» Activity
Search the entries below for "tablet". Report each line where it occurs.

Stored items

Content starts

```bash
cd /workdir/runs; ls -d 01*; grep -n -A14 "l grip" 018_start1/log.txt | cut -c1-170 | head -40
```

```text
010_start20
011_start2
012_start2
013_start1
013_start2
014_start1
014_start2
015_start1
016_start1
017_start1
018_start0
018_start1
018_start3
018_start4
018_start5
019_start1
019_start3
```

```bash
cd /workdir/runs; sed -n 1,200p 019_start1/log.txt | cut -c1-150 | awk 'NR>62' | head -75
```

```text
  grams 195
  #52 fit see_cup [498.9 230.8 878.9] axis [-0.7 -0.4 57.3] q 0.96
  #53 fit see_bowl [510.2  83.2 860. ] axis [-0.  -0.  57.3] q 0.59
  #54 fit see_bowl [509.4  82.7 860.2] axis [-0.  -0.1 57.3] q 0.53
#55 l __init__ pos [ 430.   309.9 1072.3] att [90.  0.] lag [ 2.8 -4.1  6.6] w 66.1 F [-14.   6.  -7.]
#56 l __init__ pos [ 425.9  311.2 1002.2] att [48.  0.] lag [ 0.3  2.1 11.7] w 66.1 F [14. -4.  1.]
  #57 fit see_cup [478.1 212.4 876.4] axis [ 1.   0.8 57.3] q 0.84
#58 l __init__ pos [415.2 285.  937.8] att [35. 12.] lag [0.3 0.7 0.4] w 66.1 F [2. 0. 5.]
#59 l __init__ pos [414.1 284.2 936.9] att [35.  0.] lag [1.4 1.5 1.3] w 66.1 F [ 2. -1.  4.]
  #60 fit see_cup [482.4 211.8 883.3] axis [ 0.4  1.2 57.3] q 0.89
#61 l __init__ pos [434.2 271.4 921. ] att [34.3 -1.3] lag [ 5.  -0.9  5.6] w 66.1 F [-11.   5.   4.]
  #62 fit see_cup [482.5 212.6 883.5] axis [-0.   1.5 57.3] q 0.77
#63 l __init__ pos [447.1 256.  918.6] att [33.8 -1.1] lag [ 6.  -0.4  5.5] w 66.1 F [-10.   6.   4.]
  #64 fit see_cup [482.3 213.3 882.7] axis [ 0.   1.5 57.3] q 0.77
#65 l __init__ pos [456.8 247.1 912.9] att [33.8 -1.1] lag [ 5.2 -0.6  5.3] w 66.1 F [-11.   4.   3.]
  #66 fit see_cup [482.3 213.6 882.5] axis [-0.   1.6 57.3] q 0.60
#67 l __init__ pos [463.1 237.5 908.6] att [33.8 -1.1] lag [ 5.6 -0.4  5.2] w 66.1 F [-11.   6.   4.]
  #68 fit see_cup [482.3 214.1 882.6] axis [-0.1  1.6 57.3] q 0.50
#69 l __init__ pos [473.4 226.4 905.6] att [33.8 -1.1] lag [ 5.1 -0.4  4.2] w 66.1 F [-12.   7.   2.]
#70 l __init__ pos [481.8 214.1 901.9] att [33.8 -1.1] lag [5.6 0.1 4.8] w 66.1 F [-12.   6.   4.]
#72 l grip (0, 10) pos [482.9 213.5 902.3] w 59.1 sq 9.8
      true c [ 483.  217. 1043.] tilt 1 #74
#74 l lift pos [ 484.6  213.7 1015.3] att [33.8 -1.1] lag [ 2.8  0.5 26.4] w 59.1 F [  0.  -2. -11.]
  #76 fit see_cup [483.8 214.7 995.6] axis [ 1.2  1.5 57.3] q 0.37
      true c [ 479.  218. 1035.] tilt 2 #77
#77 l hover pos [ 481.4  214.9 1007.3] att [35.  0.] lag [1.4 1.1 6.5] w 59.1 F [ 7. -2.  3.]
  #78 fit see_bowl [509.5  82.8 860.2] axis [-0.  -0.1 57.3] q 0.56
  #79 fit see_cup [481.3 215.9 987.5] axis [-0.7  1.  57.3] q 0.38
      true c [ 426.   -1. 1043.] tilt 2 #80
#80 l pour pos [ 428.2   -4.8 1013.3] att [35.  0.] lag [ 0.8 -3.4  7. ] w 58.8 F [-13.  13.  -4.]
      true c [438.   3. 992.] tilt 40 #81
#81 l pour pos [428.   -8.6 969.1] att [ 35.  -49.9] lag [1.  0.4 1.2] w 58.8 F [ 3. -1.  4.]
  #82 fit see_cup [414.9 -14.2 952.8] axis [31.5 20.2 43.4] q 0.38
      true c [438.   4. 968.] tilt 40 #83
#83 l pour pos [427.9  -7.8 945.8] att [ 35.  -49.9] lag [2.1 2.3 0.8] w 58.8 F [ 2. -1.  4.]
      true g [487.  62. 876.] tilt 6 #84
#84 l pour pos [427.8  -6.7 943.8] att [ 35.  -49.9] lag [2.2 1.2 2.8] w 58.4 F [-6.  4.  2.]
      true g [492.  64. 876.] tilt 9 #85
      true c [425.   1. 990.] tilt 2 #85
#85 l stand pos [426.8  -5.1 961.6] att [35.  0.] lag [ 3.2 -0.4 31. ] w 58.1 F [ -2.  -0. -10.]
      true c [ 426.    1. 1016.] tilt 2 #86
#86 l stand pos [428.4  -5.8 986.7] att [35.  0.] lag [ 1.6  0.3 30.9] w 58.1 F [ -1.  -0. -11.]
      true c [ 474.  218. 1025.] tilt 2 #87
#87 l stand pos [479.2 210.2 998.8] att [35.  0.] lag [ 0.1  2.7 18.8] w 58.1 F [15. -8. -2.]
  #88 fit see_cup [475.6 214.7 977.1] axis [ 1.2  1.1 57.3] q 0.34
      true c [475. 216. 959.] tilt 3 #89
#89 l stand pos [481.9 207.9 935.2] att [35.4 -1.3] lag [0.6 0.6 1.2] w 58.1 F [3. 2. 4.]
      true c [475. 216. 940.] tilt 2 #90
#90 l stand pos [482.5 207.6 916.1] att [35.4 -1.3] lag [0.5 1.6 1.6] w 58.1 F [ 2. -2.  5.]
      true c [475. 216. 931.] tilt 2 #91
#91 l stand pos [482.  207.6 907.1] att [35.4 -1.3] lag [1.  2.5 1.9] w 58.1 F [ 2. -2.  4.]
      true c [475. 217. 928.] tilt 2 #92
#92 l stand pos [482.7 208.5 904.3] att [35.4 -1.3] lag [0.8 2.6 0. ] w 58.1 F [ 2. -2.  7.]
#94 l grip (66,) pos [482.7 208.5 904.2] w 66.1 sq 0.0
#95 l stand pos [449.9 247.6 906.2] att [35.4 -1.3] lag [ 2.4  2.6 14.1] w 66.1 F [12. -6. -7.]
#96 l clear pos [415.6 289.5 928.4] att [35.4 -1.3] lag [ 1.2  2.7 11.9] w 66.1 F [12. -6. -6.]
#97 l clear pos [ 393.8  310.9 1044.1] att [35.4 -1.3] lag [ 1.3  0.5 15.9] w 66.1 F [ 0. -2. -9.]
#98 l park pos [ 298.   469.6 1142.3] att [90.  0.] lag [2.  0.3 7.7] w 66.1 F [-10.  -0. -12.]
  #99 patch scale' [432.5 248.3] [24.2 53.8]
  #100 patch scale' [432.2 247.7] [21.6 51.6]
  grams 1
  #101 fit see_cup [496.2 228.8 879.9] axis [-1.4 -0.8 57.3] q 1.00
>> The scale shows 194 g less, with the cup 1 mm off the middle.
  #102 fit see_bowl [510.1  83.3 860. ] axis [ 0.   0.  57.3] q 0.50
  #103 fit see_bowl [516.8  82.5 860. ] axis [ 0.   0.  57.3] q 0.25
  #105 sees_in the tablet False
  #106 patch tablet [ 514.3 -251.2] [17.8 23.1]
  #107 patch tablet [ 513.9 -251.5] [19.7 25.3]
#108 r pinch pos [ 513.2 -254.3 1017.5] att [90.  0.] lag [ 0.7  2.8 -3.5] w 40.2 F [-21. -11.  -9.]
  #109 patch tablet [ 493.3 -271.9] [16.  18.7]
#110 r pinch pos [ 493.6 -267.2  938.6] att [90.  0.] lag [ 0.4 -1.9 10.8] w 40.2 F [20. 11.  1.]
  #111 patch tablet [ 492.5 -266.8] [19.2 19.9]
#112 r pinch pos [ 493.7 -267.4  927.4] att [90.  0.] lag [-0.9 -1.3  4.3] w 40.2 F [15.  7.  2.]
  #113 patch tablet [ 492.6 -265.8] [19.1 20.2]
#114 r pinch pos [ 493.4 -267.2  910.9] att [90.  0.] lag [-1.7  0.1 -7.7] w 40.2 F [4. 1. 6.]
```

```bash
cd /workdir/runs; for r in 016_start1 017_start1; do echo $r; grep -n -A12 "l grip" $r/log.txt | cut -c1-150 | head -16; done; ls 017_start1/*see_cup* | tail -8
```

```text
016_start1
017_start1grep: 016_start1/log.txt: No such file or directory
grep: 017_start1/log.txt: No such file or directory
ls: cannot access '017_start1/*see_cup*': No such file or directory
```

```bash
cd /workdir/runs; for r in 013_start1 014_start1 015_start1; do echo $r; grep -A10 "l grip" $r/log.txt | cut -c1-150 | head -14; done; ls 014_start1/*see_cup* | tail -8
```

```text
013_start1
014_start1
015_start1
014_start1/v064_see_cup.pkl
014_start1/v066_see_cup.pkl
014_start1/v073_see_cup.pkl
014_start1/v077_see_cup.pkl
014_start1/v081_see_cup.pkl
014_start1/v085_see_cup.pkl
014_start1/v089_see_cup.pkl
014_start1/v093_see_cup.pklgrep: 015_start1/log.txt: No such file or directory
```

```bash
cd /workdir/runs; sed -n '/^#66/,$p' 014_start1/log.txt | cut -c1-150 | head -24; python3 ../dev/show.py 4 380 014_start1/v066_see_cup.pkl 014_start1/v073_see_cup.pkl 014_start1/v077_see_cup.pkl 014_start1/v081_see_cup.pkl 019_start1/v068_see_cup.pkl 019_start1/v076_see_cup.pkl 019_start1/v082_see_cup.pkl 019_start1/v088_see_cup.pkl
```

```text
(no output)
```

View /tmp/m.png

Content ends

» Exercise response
  #105 sees_in the tablet False
  #106 patch tablet [ 514.3 -251.2] [17.8 23.1]
  #107 patch tablet [ 513.9 -251.5] [19.7 25.3]
  #109 patch tablet [ 493.3 -271.9] [16.  18.7]
  #111 patch tablet [ 492.5 -266.8] [19.2 19.9]
  #113 patch tablet [ 492.6 -265.8] [19.1 20.2]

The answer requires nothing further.